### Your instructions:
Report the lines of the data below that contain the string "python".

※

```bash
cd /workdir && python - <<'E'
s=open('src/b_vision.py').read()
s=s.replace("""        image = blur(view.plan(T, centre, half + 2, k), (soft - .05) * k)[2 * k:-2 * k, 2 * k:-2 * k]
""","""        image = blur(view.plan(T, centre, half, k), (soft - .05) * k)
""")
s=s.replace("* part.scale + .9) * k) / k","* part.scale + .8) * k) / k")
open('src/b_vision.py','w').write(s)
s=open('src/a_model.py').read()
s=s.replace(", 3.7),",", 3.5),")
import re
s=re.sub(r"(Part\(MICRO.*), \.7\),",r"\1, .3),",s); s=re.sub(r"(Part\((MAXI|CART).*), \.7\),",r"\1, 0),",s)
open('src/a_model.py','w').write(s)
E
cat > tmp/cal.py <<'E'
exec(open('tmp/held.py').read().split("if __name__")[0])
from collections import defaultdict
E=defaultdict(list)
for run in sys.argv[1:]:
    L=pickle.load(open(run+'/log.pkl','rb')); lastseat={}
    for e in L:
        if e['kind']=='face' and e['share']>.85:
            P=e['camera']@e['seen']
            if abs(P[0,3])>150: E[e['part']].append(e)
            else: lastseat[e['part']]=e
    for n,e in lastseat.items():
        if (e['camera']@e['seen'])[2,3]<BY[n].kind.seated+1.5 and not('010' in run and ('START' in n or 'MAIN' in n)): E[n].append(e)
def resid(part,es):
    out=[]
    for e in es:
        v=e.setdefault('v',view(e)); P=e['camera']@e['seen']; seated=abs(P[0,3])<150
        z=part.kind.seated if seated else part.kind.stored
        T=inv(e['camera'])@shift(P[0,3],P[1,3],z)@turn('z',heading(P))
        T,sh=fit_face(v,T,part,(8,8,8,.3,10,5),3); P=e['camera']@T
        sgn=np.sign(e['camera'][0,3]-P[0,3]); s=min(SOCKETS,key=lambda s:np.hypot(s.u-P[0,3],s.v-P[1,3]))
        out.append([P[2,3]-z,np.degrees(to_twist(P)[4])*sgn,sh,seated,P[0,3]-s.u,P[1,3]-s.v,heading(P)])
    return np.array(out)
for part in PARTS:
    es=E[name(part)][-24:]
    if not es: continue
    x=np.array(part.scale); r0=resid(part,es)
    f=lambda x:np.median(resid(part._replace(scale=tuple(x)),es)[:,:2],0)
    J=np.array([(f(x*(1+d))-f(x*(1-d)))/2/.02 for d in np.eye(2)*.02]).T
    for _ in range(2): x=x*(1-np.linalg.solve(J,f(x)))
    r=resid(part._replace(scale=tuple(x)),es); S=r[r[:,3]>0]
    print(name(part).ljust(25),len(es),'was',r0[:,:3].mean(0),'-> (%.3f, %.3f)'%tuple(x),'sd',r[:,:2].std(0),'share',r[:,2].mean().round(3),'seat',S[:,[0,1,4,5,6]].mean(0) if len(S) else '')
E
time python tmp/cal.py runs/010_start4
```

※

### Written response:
cd /workdir && python - <<'E'
time python tmp/cal.py runs/010_start4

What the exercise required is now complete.